Where are the pressures impacting most?
Subjects
The subjects most affected include Maths and Science. This can lead to specialist classes being taken by teachers who are not experts in these subjects.
Schools provision
The greatest impact of teachers leaving the profession and where schools struggle to recruit is being experienced in Secondary schools. However primary is also now seeing increasing numbers of teachers leave the profession. Both Primary and Secondary are also reporting smaller numbers of experienced candidates applying for roles, resulting in reduced quality of applications.
Children and Young People
Ultimately the lack of a well-trained, consistent and diverse teacher workforce impacts on our children and young people. Without the necessary funding, improved training capacity and diversity in the teaching workforce problems will persist.

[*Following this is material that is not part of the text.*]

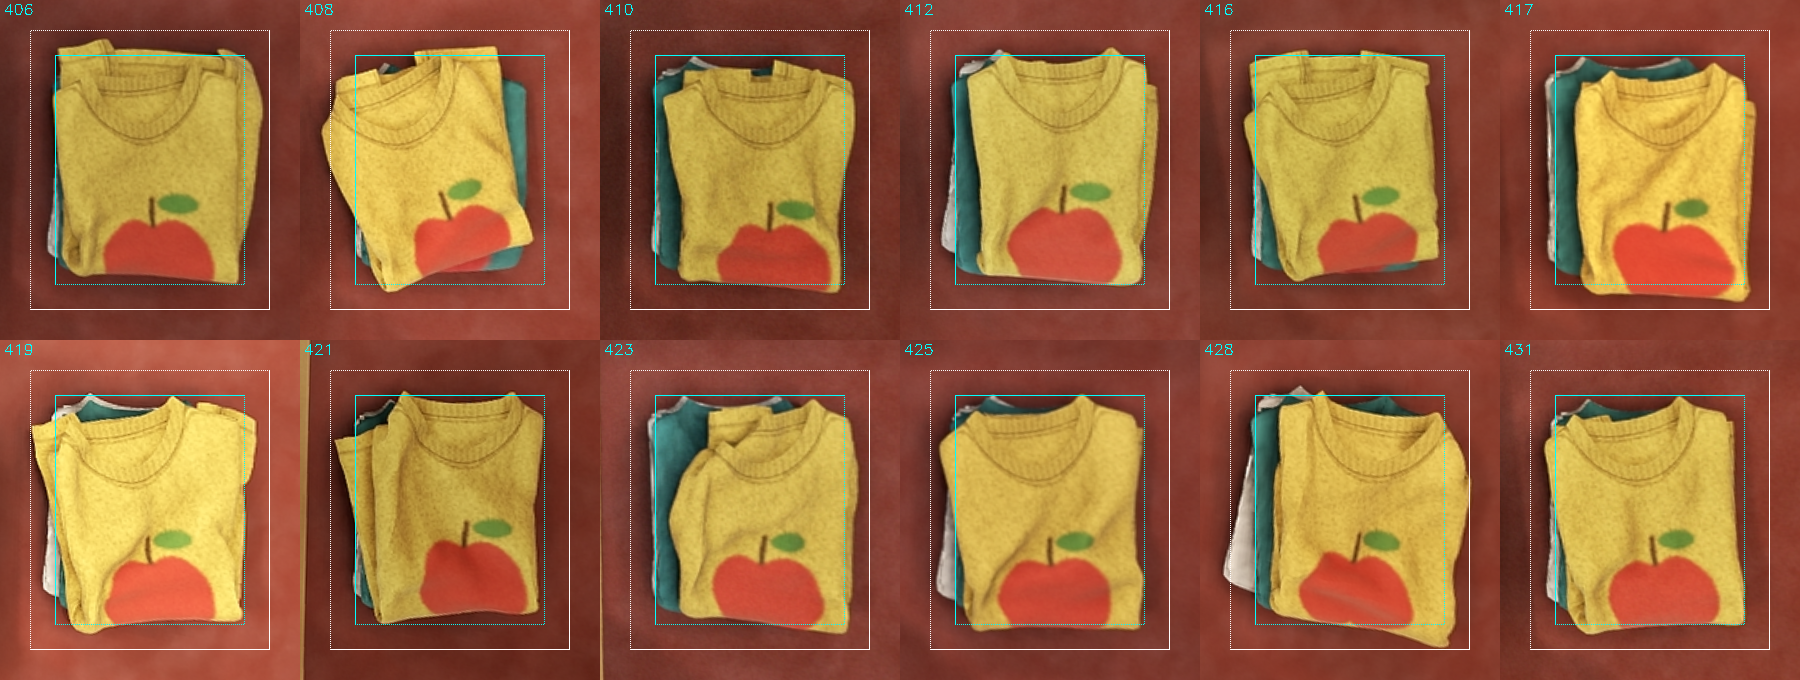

This will affect the whole school environment and impact the outcomes achieved by our children and young people.
What action should the Department take to address the challenges in teacher recruitment and retention?
The main areas the department should focus on are:
- Ensure competitive pay that reflects the value of the roles.
- Create greater flexibility around the training of new teachers, ensuring the ECF works for schools and ECT’s.
- Raise the profile and recognition of teaching, bringing pride back to the profession
- Create supportive school environments, including better school leadership, to ensure teachers feel valued and want to remain in the profession.
- Empower schools to create a more inclusive and diverse school environment. This will require DfE to ensure teacher training is accessible, and encouraged, from within minority communities.
- Review immigration rules to allow migrants to work in roles whose start dates are delayed due to immigration right to work processes which then impact the school further.
- For certain school roles, develop a framework for on the job training so schools can remove specific qualifications as a barrier at recruitment stage.
- Upskill internal staff by offering internal opportunities to bridge the gaps identified. Schools should be enabled to cover gaps in skill set across all internal staff as part of teacher training.
How well does the current teacher training framework work to prepare new teachers and how could it be improved?
SEND
There should be a greater emphasis on teaching children with SEND, and behavioural challenges in mainstream schools. The SEN training provision does not currently prepare teachers for the challenges these children and young people can present within their classroom, or the right approach and techniques to support these learners. This can lead to significant disruption for all children in the classroom, reduced outcomes and exclusion for children and young people with SEND and creates increased pressure on teaching staff.
This pressure could be reduced by engaging trainee teachers in placements within specialist SEND provisions. This has the potential to lead to improved knowledge and skills to support children with SEND and behavioural challenges in the classroom, reducing wider class disruption and improving the school experience of children with SEND.
ECF
ECF training is seen as 'restrictive' and asks as a 'straitjacket' with no flexibility. Schools report to us that they believe they should have greater flexibility in how they meet ECT’s needs. In addition, ECF modules are reported to be a repetition of ITT material.